The blue-chip index, which tracks the biggest companies in the United States, dropped to $6,857, down substantially from the year-to-date high of $7,010.

Other stock indices like the Nasdaq 100, Dow Jones, and the Russell 2000 declined by over 1%

S&P 500S&P 500 Index chart | Source: crypto.newsThe decline happened as concerns about the $1.8 trillion private credit industry escalated. These concerns started earlier this month after Blue Owl, a company with over $300 billion in assets under management, sent shockwaves in the broader market.

Blue Owl sold a private credit portfolio and announced measures to limit redemption by its investors. This move was an escalation to what happened last year when the company attempted to merge a private and public fund.

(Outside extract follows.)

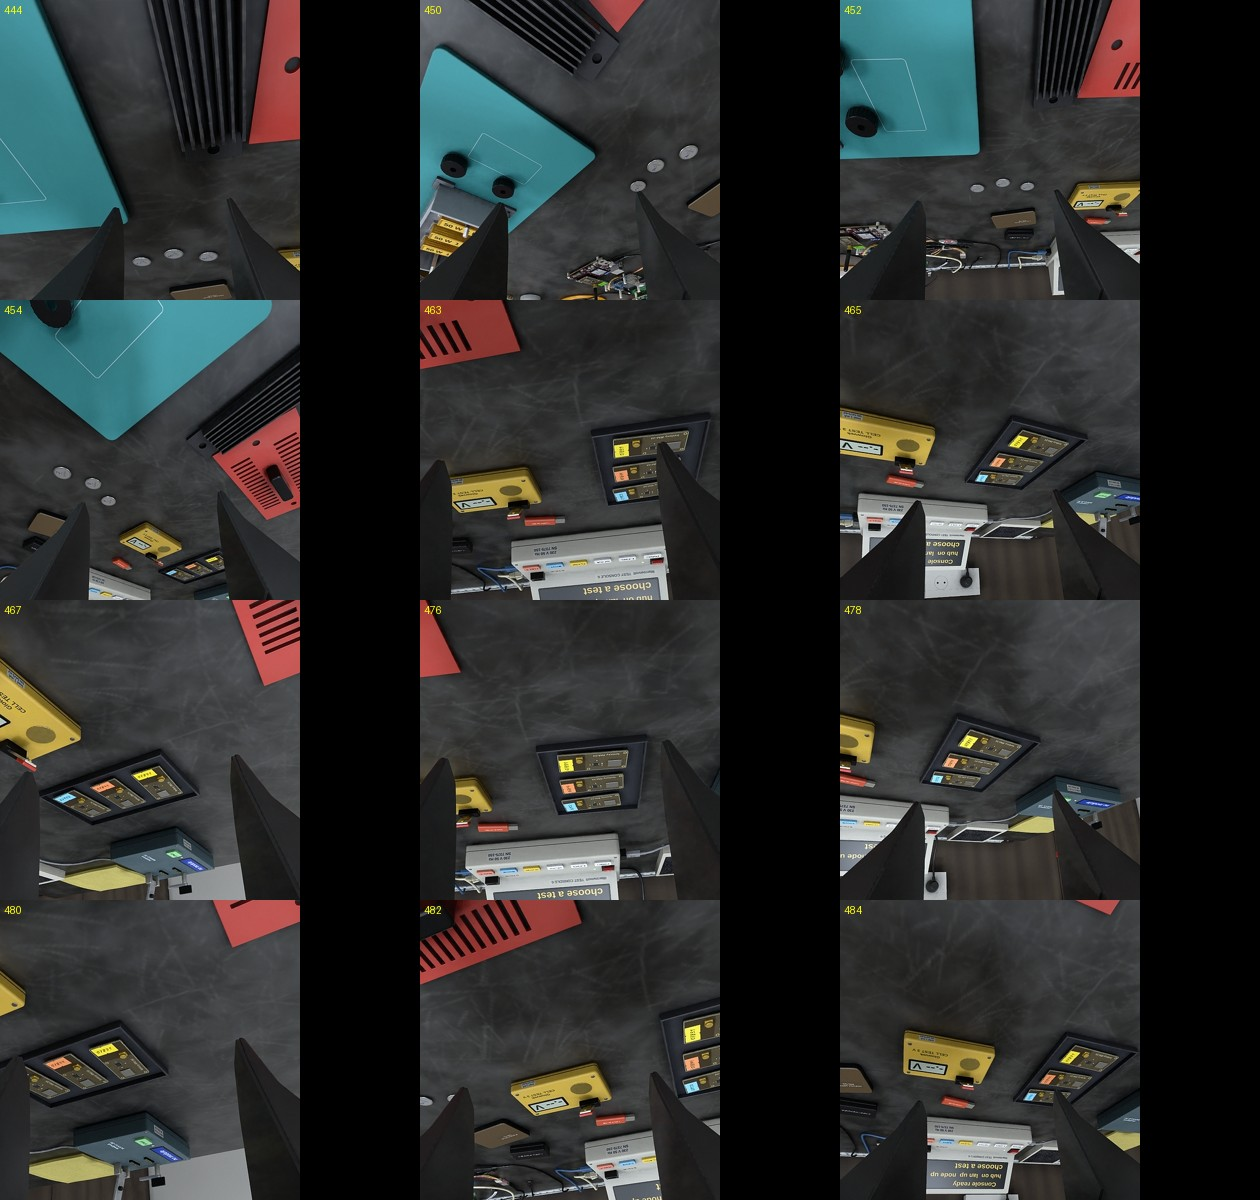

The crisis escalated this week after a fund managed by Apollo Asset Management slashed its dividend in a bid to preserve cash as defaults rose

As a result, top private credit and equity companies like Blue Owl, Apollo, Ares, and Blackstone continued falling. Blue Owl stock dropped by over 4.3%, bringing its three-month decline to 25%.

Apollo Global Management’s stock dropped by over 7%, while Ares fell by over 6%. Blackstone and KKR stocks also continued falling.

The S&P 500 Index also dropped as odds of a US attack on Iran jumped after Israel’s embassy asked non-essential staff to leave. As a result, airline stocks like United Airlines, Delta Airlines, and American Airlines were among the top laggards in the S&P 500 Index.

Additionally, the index retreated after the US published strong producer price index (PPI) data

The report showed that the headline PPI rose by 2.9% in January, while the core PPI moved to 3.6%. These numbers mean that the Federal Reserve may find it difficult to cut interest rates in the coming meetings.